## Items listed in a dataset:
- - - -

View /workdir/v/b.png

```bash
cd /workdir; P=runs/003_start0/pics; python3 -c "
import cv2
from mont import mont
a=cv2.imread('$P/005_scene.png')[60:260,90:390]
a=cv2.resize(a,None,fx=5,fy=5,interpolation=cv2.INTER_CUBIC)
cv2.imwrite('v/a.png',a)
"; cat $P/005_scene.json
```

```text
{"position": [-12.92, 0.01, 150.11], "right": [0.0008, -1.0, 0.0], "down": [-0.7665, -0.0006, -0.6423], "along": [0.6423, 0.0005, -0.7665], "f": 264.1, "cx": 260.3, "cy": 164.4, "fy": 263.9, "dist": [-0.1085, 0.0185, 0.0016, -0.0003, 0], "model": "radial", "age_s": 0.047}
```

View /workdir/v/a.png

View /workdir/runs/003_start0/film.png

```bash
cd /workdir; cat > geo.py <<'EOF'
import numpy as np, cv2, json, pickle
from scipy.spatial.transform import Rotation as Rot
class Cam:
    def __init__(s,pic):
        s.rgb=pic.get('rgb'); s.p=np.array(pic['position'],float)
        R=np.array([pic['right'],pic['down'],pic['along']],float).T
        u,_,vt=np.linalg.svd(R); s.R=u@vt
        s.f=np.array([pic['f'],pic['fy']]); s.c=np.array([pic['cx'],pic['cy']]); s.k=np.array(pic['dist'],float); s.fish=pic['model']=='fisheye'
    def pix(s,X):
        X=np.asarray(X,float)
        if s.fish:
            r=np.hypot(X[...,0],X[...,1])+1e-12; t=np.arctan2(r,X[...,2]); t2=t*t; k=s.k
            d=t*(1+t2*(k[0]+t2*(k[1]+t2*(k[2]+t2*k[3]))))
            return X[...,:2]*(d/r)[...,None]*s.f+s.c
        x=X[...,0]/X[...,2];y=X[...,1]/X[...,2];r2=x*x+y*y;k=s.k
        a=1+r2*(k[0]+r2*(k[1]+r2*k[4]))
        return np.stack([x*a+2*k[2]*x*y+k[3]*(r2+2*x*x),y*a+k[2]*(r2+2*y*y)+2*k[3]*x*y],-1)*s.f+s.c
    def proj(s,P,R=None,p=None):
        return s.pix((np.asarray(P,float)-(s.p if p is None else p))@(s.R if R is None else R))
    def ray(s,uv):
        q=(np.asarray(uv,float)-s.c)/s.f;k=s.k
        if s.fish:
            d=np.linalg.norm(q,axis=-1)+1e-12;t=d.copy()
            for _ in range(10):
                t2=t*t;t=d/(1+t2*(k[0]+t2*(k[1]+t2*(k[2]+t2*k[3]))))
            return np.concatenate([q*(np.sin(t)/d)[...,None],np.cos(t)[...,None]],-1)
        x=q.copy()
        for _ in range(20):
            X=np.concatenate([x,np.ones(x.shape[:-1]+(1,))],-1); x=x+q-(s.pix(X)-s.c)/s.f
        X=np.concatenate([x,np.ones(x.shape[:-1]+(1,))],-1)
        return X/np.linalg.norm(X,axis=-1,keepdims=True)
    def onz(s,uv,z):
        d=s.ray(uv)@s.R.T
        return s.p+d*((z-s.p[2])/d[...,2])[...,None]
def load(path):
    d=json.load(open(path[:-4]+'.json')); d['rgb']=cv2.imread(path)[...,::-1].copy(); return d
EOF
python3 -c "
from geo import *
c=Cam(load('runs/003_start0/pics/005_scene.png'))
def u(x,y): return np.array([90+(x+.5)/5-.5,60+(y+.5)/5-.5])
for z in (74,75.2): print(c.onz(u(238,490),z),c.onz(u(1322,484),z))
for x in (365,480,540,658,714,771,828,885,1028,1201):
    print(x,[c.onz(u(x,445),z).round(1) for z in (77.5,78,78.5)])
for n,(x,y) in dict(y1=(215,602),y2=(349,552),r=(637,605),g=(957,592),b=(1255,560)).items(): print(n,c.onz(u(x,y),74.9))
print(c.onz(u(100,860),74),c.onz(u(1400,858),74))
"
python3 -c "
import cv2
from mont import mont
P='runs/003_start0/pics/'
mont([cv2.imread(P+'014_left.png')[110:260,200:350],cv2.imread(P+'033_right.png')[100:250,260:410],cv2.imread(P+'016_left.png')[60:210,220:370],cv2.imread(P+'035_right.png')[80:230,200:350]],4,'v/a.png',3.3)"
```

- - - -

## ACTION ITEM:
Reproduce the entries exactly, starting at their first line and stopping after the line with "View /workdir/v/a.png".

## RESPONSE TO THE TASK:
View /workdir/v/b.png

```bash
cd /workdir; P=runs/003_start0/pics; python3 -c "
import cv2
from mont import mont
a=cv2.imread('$P/005_scene.png')[60:260,90:390]
a=cv2.resize(a,None,fx=5,fy=5,interpolation=cv2.INTER_CUBIC)
cv2.imwrite('v/a.png',a)
"; cat $P/005_scene.json
```

```text
{"position": [-12.92, 0.01, 150.11], "right": [0.0008, -1.0, 0.0], "down": [-0.7665, -0.0006, -0.6423], "along": [0.6423, 0.0005, -0.7665], "f": 264.1, "cx": 260.3, "cy": 164.4, "fy": 263.9, "dist": [-0.1085, 0.0185, 0.0016, -0.0003, 0], "model": "radial", "age_s": 0.047}
```

View /workdir/v/a.png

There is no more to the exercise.